Речь идет о Хан-Султан, дочери хорезмшаха, ставшей женой Джучи. «Хан-Султан — старшая из дочерей султана ['Ала' ад-дина] Мухаммада — была взята в плен [татарами] вместе с Теркен-хатун. Ее взял к себе Души-хан, и она [юдила ему детей. Затем Души-хан умер, и она сообщила своему брату, султану Джалал-ад-дину], сведения о татарах, о новостях у них и об их положении. <…> Она сообщала брату, что ал-хакан уже приказал учить ее детей Корану "и к нему дошло известие о твоей силе, вооружении, о твоем могуществе и обширности твоих владений. Поэтому он решил с тобой породниться и договориться о том, чтобы владения ваши были разграничены рекой Джейхун: тебе то, что до реки, а ему то, что за ней» (ан-Насави. 85). В переводе 3. М. Буниятова речь идет о детях Хан-Султан, а не о детях хакана. Совершенно ясно, что ал-хакан — это хан Угедей. — Доп. А.Ю.
101
«Кара-хан, будучи наследником престола, занял место отца и стал падишахом. У него родился весьма счастливый и с августейшими признаками сын. Три дня и три ночи он не брал грудь матери. Мать потеряла надежду на его жизнь и была печальна и грустна.

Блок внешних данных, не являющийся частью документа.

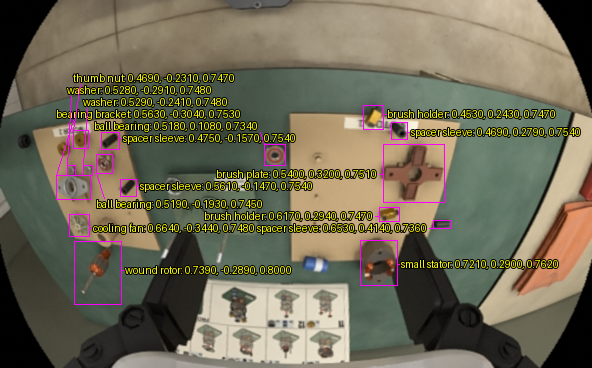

Однажды ночью она увидела во сне, как сын говорит ей: "Если ты желаешь чтобы я сосал твою грудь, то уверуй в единого творца, признай его и считай его власть над собой обязательной". Женщина видела этот сон в течение трех ночей. Но так как это племя было неверным (кафир), то женщина не осмелилась рассказать им о случившемся и втайне от мужа уверовала во всевышнего господа. Воздев руки к небесам, она взмолилась и сказала: "Господи! Помоги мне, несчастной, сделай мое молоко для этого дитяти сладким!". И Огуз сразу же прижался к материнской груди и стал сосать» (Фазлаллах Рашид ад-Дин. Огуз-наме/Пер. с перс., предисл., коммент., прим, и указатели Р. М. Шукюровой. Баку, 1987. С. 26). — Доп. А.Ю.